Jullian, scratching one bare, mud-spattered leg with his sandal, held the heavy door open, waiting for me. He blinked in surprise when I dragged him back into the room and pushed the door shut.
“A moment, if you would,” I whispered. No finger twiddling would suffice for this. “I need to speak with you, and as you’ve been avoiding me so purposefully, and my life seems like to get more complicated now I’m vowed, I think this will have to do.”
Pressing his back to the doorpost, the boy glanced up at me with the sidewise aspect of a thief caught. This would take some care.
I perched my backside on one of the library tables. “Tell me how you came to live in an abbey so young. Your family, I suppose. Dead, are they?” I’d wager my life on the answer to that one.
It certainly was not the question he expected. He stared for a moment, as if to read my intent. Then he shrugged. “Aye. Mam died birthing when I was six. My da was clerk to a wool factor in Pontia, or, well, he wasn’t actually my da, as mine was dead. He said he’d no will left to raise a boy that wasn’t his. So he gave me the choice to go on to Cradens Abbey school that’s in Pontia or to apprentice to a dyer, as that fee was the best he could afford to pay. I liked schooling, so it was no hard choice. I heard he left the factor not long after that and went off to the fighting. He’s likely dead now, too.”

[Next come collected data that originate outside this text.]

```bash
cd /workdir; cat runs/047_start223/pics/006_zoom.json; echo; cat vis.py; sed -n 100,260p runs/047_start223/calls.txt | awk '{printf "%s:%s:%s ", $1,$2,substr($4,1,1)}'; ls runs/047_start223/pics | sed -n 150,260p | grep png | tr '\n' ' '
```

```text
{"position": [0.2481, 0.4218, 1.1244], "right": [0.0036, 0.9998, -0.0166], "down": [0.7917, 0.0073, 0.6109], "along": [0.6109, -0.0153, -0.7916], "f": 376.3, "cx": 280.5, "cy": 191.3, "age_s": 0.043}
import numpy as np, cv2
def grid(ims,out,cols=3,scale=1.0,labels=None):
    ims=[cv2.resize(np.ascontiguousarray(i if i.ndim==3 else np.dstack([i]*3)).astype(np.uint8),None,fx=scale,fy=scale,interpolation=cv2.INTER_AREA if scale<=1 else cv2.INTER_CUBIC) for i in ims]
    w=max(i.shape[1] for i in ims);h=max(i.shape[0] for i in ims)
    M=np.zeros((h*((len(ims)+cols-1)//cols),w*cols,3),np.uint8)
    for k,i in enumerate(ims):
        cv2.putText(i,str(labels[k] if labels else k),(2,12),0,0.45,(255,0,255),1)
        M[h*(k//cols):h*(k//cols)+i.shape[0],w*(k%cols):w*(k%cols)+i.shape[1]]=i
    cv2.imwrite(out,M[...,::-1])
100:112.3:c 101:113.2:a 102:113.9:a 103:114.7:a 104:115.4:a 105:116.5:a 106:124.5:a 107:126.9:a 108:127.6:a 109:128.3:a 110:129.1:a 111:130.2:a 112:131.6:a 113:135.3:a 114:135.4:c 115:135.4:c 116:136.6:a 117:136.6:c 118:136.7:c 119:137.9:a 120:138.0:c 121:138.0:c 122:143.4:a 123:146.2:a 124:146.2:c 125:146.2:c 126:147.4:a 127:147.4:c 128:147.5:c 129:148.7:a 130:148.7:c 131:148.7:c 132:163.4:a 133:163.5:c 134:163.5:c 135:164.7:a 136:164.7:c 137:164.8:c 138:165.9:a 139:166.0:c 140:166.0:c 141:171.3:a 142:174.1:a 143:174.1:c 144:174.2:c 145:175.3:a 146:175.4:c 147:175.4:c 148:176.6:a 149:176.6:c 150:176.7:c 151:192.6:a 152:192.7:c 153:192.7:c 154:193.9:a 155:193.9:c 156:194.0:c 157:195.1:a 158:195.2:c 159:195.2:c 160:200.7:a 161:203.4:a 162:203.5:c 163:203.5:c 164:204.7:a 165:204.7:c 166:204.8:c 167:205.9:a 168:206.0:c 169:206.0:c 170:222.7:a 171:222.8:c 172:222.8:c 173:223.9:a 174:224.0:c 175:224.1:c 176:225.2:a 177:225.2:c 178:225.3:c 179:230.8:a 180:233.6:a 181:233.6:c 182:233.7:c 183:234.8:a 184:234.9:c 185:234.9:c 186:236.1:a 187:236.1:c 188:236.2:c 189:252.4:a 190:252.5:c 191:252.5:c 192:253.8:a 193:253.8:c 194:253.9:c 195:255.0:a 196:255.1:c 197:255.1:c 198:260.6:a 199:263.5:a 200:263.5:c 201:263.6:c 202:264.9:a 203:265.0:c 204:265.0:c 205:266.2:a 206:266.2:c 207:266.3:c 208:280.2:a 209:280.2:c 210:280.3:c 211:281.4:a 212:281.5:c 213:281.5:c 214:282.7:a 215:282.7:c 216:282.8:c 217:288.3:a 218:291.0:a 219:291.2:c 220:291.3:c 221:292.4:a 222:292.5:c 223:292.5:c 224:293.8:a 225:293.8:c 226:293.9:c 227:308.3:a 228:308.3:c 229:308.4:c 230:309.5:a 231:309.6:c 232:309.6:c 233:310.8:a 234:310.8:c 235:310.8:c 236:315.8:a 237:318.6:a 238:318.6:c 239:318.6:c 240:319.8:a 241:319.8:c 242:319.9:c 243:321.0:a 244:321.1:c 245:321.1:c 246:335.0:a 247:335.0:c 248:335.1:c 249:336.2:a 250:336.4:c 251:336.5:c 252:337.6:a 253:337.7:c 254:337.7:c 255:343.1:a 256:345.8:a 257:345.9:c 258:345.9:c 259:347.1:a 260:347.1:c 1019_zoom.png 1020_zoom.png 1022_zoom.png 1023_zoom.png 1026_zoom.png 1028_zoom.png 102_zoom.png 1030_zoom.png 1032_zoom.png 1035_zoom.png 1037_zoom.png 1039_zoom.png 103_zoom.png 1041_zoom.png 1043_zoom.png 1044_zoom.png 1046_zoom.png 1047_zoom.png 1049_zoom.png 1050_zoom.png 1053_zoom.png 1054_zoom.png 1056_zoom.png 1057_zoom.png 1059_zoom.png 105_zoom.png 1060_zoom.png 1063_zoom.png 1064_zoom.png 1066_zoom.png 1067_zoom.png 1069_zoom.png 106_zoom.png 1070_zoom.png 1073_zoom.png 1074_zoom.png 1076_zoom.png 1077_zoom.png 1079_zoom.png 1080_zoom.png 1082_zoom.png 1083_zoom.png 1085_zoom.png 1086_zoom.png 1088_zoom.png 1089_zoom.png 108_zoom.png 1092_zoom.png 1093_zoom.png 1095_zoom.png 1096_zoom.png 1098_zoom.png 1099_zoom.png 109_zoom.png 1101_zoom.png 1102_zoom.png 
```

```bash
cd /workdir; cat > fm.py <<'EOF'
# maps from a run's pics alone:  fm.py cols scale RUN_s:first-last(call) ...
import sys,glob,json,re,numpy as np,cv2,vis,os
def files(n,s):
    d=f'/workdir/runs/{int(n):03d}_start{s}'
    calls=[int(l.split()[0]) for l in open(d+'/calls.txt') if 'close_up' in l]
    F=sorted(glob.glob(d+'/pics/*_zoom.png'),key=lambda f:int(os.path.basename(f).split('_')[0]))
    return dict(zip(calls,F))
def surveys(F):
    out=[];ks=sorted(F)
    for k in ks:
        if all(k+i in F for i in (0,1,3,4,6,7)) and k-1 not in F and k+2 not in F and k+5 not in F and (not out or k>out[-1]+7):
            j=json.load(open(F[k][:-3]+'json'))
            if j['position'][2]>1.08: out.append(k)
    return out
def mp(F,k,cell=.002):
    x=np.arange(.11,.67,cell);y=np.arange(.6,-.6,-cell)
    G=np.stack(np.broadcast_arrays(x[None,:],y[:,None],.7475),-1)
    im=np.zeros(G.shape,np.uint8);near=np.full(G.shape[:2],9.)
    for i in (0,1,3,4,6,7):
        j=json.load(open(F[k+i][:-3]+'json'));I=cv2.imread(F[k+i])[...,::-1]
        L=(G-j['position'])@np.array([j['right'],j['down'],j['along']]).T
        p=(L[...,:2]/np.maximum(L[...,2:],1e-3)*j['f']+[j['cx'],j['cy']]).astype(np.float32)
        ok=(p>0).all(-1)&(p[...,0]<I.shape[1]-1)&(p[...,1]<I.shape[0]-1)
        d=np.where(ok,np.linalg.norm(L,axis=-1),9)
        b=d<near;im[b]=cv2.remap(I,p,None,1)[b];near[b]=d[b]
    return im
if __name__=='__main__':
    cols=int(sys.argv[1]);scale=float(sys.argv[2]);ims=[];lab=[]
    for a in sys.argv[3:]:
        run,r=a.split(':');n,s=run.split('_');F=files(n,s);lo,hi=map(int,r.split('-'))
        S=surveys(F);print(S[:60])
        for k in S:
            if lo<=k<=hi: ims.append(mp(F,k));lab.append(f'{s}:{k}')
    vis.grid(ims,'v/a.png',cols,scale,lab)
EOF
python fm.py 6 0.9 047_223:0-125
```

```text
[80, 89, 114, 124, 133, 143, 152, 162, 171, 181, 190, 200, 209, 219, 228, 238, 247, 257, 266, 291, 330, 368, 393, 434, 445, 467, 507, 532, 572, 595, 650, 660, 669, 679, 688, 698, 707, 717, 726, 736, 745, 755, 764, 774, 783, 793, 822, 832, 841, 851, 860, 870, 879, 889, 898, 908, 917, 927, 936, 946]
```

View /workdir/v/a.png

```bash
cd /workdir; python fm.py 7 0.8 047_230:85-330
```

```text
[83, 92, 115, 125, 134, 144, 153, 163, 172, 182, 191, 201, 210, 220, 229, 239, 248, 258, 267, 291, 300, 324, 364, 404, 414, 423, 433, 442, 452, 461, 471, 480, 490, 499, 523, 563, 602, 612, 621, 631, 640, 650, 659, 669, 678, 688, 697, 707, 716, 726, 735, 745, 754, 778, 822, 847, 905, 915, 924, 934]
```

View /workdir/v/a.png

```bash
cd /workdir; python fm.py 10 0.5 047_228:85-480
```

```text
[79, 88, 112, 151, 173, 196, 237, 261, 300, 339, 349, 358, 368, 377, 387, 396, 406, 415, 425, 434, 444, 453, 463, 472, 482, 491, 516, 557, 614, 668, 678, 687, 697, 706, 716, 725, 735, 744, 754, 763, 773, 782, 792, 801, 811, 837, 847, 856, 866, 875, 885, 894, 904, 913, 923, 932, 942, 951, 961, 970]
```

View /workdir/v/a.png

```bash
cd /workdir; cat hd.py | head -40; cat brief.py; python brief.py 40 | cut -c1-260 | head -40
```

He spoke with assurance, not loud, but not whispering either, bold in his secrets and brave in his lonely confession. I knew that not every family was as easy to leave behind as mine. And the story was plausible enough.
“And does Brother Gildas always supervise your schooling?”
“For the most. Brother Fidelio used to tutor me with Gerard, who is great of heart and beloved of Iero as he saw an angel once, but who is slow of eye and head when it comes to reading. We’d work here, and Brother Fidelio would allow me to read whatever I would from the shelves while he taught Gerard. But when Father Abbot found me reading Aurellian plays by Vocaachus and Aerno…” His face brightened. “Do you know them?”
I shook my head.
“Well, they are very…worldly. Frivolous, the hierarch would call them.” A trace of indignation in his posture. “But their words make music in your head and lead you to consider all manner of things. Father Abbot says they are worthy of study, but perhaps not for boys, even ones who read Aurellian fluently.” His enthusiasm quickly overruled his resentments. Neither secrecy nor resentment were at all his nature.